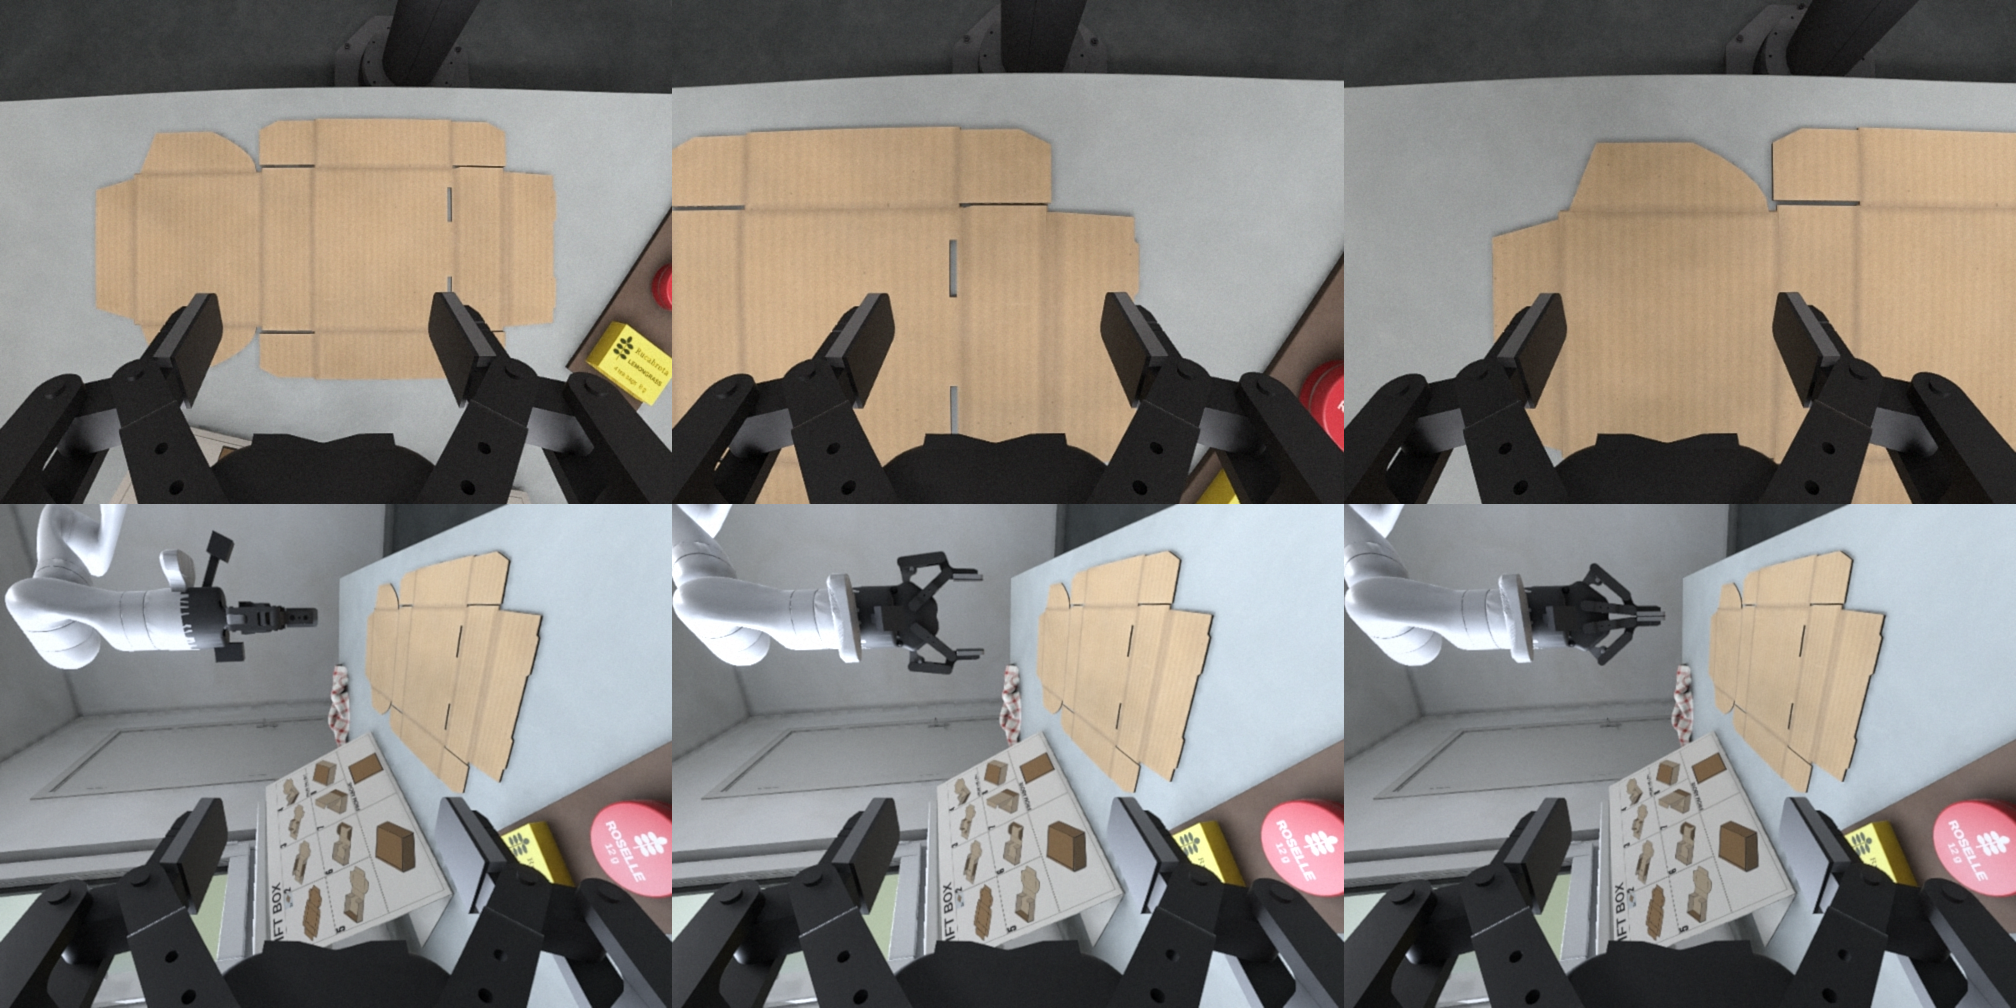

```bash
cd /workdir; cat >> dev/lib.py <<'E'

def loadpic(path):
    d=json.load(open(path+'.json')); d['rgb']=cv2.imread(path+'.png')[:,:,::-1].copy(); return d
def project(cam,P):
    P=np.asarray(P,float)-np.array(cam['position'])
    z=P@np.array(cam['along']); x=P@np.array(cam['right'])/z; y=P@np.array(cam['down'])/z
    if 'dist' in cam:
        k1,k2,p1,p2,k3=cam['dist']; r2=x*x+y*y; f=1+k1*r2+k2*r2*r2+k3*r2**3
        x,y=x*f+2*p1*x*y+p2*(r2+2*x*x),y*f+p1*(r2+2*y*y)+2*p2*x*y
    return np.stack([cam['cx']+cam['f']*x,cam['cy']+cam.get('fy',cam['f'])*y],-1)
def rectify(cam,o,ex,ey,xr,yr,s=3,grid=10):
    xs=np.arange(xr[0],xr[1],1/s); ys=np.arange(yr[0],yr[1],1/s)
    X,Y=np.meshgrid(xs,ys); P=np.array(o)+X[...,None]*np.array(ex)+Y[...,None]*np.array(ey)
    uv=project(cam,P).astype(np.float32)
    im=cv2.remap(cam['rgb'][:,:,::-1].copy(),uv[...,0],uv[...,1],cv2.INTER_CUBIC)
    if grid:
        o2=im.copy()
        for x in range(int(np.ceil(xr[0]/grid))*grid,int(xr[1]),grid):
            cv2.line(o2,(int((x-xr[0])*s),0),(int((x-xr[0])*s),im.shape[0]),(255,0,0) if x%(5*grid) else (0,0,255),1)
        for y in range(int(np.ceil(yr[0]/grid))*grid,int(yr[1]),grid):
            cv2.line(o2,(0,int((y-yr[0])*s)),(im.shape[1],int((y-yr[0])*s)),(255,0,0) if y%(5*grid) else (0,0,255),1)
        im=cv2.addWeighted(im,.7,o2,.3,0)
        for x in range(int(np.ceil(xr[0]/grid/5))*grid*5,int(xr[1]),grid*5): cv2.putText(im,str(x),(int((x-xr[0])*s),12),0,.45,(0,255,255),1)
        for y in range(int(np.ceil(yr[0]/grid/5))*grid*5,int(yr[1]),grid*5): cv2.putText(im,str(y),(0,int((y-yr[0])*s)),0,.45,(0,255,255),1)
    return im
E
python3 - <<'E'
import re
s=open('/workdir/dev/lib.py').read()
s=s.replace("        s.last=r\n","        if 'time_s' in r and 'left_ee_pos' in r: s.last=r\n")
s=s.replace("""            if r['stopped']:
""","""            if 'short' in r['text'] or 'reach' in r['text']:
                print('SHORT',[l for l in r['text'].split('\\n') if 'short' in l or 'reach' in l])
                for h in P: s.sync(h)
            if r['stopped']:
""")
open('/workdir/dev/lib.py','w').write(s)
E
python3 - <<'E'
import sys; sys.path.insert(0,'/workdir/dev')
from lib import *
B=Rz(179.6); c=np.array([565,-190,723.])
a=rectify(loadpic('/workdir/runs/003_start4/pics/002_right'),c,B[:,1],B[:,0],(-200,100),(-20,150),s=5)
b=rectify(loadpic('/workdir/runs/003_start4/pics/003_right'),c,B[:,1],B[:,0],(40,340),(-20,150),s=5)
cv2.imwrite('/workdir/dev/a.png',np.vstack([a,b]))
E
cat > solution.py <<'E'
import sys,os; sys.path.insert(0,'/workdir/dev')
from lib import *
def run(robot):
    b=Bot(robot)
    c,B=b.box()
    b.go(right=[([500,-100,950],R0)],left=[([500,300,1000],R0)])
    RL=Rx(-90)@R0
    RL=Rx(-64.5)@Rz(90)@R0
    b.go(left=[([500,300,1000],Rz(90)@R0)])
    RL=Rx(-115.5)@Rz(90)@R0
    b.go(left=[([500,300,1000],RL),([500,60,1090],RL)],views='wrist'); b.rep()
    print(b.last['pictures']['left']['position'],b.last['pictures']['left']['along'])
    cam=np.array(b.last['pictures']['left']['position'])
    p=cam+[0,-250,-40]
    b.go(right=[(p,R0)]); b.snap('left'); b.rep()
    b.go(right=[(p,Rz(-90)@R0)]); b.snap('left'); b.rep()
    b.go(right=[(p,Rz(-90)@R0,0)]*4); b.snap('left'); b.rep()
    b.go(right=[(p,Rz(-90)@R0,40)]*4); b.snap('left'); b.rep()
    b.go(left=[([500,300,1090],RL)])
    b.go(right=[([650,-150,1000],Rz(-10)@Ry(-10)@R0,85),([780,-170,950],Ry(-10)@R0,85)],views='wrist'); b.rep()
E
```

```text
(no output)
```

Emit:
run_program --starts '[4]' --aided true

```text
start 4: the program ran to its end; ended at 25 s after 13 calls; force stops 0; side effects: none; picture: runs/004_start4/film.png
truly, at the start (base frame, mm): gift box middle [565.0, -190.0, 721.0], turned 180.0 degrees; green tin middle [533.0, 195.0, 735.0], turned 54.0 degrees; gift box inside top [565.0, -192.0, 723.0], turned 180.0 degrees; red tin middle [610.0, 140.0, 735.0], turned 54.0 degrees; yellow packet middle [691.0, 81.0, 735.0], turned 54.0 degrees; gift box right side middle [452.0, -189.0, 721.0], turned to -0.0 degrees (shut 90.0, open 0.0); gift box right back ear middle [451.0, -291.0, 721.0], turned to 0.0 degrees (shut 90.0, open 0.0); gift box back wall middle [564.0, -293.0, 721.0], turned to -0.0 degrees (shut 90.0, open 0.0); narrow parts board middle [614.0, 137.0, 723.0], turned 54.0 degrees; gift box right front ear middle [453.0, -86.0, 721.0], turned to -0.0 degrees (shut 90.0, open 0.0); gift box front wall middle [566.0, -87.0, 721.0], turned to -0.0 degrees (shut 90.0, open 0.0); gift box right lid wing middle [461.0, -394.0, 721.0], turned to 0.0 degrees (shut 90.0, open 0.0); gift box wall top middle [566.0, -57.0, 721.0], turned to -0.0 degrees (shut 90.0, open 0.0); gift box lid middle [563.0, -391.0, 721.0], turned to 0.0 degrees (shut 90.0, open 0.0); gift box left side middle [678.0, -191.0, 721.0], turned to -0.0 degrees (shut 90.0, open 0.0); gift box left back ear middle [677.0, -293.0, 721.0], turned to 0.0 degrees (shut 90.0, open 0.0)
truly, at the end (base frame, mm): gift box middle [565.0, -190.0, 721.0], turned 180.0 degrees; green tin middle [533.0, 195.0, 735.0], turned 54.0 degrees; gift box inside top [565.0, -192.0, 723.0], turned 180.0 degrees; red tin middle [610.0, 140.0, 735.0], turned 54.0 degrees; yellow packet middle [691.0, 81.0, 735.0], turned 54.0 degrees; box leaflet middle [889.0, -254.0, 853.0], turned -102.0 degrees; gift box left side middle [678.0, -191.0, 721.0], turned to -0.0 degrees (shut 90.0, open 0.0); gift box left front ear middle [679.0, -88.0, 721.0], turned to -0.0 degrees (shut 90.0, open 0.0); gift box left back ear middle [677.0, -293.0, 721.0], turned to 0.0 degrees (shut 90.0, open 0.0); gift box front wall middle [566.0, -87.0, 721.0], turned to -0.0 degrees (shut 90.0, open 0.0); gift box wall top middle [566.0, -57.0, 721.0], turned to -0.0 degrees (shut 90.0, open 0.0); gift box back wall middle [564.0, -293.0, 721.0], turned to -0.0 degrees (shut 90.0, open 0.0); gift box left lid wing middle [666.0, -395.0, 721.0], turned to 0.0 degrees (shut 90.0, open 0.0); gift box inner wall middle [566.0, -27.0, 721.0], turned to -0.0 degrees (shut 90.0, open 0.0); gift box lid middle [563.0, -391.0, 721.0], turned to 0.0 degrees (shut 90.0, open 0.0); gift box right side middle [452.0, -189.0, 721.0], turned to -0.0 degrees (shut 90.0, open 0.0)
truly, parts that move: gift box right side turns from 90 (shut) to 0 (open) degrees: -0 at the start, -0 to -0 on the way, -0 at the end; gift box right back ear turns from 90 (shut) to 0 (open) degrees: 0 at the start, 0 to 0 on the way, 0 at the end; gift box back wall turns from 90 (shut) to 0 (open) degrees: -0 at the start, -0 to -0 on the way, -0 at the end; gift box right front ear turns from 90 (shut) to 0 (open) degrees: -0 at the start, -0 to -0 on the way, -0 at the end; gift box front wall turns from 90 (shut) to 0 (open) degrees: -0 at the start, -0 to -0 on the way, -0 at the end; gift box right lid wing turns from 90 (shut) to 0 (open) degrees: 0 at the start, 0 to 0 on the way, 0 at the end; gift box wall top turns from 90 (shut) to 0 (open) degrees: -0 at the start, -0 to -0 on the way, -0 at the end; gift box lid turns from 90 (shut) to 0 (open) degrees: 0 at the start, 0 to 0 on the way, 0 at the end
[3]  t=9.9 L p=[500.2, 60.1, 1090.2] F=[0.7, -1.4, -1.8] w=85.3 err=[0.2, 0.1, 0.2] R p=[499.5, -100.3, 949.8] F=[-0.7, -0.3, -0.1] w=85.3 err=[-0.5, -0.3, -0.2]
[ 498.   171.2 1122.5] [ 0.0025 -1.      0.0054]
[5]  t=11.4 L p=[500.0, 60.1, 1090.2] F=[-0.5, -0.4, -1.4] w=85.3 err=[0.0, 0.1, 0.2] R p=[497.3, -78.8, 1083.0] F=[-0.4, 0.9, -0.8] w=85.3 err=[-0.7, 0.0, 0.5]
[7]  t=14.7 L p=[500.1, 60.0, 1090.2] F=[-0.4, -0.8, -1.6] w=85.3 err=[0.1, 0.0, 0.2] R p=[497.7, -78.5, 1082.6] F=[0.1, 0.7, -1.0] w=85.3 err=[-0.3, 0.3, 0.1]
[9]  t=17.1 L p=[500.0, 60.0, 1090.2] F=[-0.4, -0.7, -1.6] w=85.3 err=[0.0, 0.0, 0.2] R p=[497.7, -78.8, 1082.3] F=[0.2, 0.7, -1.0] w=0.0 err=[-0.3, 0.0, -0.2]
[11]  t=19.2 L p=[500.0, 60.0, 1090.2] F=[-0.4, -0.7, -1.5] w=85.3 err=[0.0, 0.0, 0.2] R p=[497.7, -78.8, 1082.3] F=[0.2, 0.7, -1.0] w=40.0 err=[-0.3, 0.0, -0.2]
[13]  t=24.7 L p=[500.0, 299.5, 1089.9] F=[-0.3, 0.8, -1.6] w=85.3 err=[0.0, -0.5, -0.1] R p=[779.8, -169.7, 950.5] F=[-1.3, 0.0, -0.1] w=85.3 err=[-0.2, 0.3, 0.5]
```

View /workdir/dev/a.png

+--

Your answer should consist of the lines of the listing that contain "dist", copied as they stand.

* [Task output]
    if 'dist' in cam:
        k1,k2,p1,p2,k3=cam['dist']; r2=x*x+y*y; f=1+k1*r2+k2*r2*r2+k3*r2**3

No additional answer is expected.